Since Galileo launched October 8, 2018:

  • 42% increase in users (versus traditional Total Rewards statements)
  • 5,852 unique users and growing
  • 672% increase in usage (versus traditional Total Rewards statements)
  • 26,573 logins since going live
  • Average logins per day went from 50 to 336

Local one-stop-shop readiness

Currently, Galileo is the main employee portal providing read-only capabilities on key employee data, and for now it’s only in the U.S. It has no self-service capabilities at this time, but it does have capabilities for enhancement to a full employee portal.

“This time last year, we were jumping up and down about the launch and how great it looked as a read-only tool,” Swanson said. “We know now that we need to be in a place where we've got artificial intelligence behind it to help us evolve the experience.

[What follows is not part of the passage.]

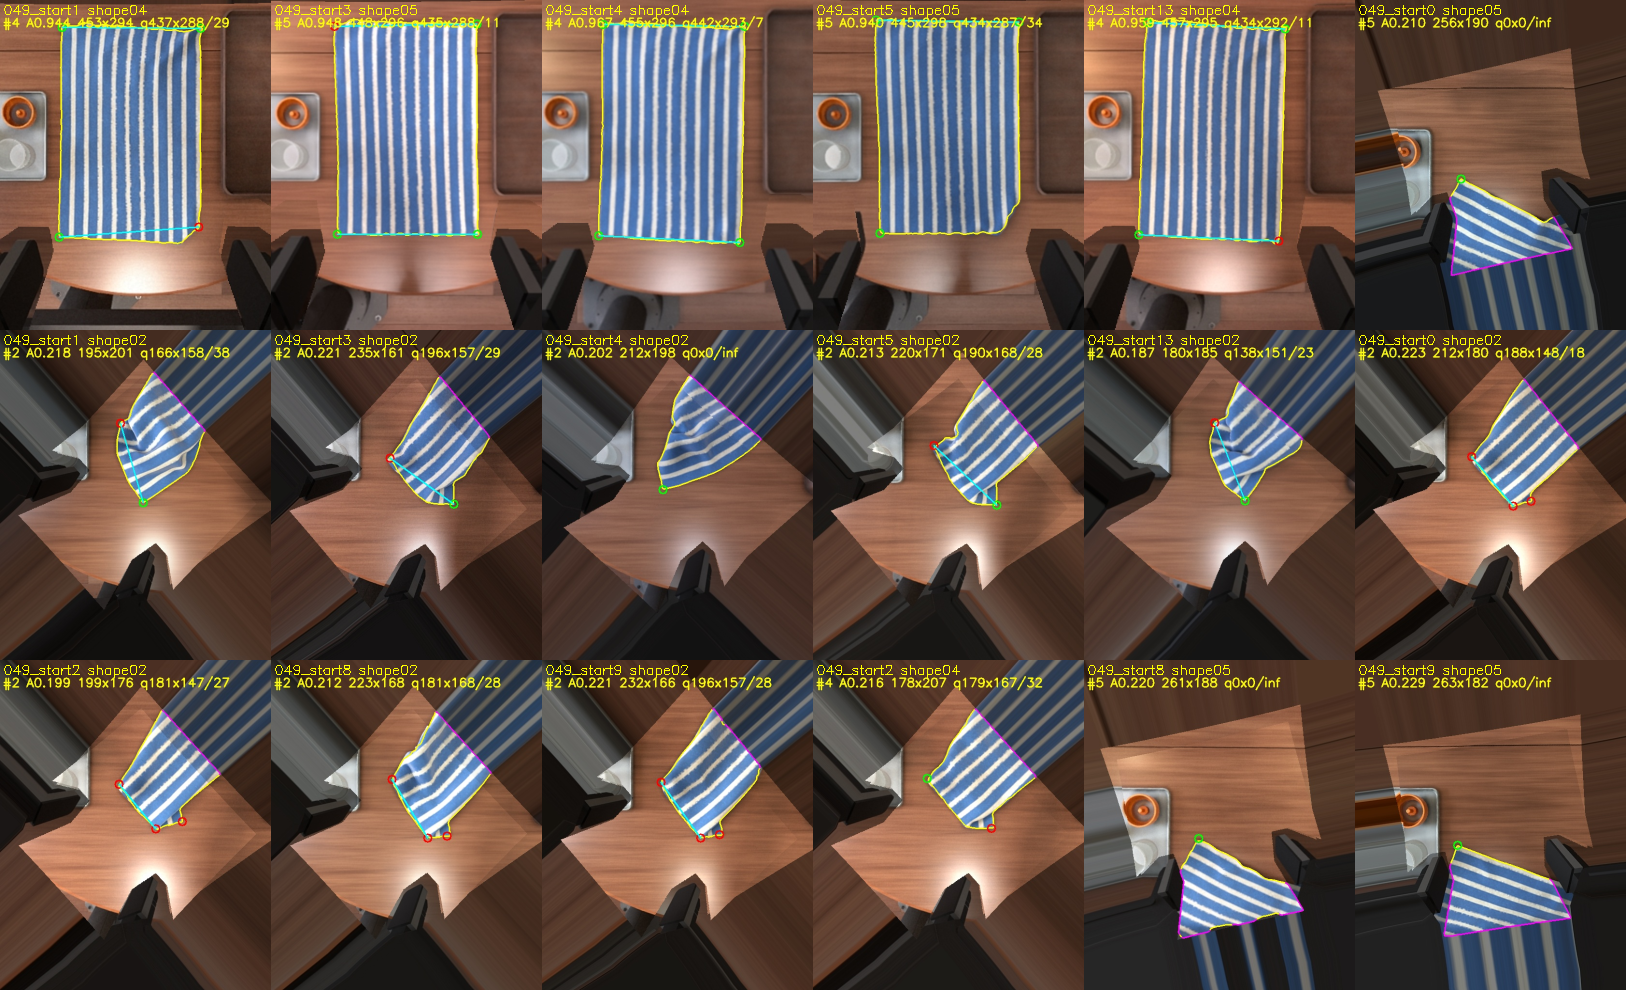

It needs to be on your phone, on your workspace and all over the place. So very quickly after launch, we went from celebration mode to realizing we needed to think about the next level.”

Looking forward

Meanwhile, Swanson said having the biggest impact on EX will mean keeping the focus on key processes, such as payroll management, time and attendance, benefits, travel and expenses, certifications and documents, and help desk. Moving up from a read-only experience, Schneider Electric wants to evolve into an interactive version that will allow users to edit their personal data and use self-service to request leaves and book travel. Next, multichannel will give employees access via one web portal and a mobile app. And artificial intelligence will be able to support the user on the portal with a virtual assistant or a chatbot.

“I feel good about what we've implemented,” Swanson said. “I think we have a long way to go, but it's one of those things where you don't know what the journey looks like until you start.”